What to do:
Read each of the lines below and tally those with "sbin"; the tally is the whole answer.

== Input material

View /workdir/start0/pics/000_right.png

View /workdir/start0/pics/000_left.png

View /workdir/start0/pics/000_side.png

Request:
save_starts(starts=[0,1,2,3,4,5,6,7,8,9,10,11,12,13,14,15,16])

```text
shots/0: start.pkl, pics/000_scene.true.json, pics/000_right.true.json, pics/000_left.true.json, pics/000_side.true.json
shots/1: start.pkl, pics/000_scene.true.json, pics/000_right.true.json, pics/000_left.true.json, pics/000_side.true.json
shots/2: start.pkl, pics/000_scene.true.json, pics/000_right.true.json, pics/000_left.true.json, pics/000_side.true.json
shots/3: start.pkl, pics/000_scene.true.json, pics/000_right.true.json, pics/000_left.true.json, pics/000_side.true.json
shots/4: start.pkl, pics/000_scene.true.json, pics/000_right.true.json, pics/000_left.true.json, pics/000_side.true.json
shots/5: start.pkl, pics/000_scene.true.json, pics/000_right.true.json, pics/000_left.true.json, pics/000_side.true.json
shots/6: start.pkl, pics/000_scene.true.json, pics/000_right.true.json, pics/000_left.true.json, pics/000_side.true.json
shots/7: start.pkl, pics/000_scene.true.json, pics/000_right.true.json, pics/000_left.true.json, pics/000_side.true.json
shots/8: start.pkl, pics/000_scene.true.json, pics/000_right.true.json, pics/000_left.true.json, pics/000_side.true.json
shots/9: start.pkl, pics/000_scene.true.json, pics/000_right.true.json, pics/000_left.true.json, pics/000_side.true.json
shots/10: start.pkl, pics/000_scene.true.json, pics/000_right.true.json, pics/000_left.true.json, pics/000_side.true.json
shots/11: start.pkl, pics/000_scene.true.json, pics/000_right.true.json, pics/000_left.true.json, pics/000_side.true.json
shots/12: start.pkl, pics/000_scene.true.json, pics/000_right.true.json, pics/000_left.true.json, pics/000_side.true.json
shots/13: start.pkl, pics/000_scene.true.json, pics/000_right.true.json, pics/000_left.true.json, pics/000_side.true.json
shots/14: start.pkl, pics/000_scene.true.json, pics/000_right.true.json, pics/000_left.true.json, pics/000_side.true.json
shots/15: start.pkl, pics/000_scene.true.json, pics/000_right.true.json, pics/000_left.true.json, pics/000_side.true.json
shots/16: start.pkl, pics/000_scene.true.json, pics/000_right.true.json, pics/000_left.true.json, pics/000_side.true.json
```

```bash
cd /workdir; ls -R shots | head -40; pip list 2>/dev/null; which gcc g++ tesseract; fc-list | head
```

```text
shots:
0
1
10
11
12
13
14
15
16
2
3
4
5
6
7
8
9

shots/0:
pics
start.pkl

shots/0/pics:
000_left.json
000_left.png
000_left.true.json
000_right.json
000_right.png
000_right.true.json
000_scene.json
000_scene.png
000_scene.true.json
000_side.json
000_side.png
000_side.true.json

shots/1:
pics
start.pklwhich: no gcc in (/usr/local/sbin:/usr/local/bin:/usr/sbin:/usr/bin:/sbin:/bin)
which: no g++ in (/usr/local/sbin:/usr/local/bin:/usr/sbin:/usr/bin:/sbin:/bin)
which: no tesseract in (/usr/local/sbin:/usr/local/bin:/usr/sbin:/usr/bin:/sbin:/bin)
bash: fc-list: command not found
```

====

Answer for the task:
3